I'm watching from the sidelines with much interest, Bluey me old mucker.
The treatment of PD is symptomatic.
All drugs have side effects.
The benefit of the drug has to be greater than the side effect(s).
Treatment will span a number of years, for some several decades.
So management of treatment is very important and involves the patient, their carers/family and the neurologist. The neurologist needs good feedback in order to prescribe the correct type of drug and dose, this is in PD especially important , because we present with different symptoms and different reactions to the drugs.
I believe firmly that the patient (and/or their carer) will do better if they have some (preferably as much as possible) knowledge of the drugs available, their impact on symptoms,their side effects and their limitations.
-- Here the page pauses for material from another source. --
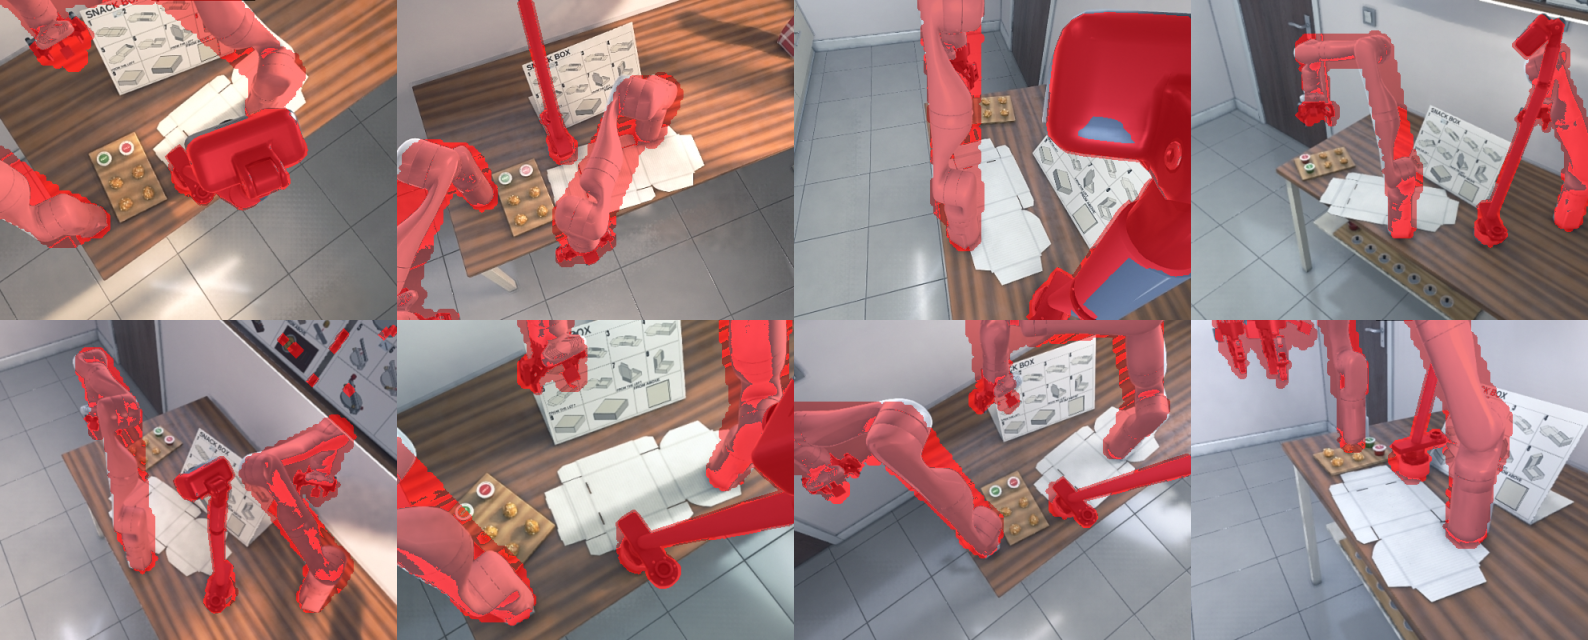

I remember reading somewhere that patients attending Support Groups were generally doing better than isolated ones,this was thought to be because they were more knowledgeable about the disease and its treatment.
For me it is also important to retain a certain amount of controll over the situation I find myself in for as long as possible.
"...patients attending Support Groups were generally doing better than isolated ones..."
You may be right in thinking that this could be because they get more education and information from the others, but it could equally the case that isolated people may be lonely and/or depressed, and thus demotivated. However they may have phobias about meeting strangers, or crowds.
Or it may be naturally self-selecting, i.e. those who are doing well WANT to attend support groups, to show everyone how successful they've been.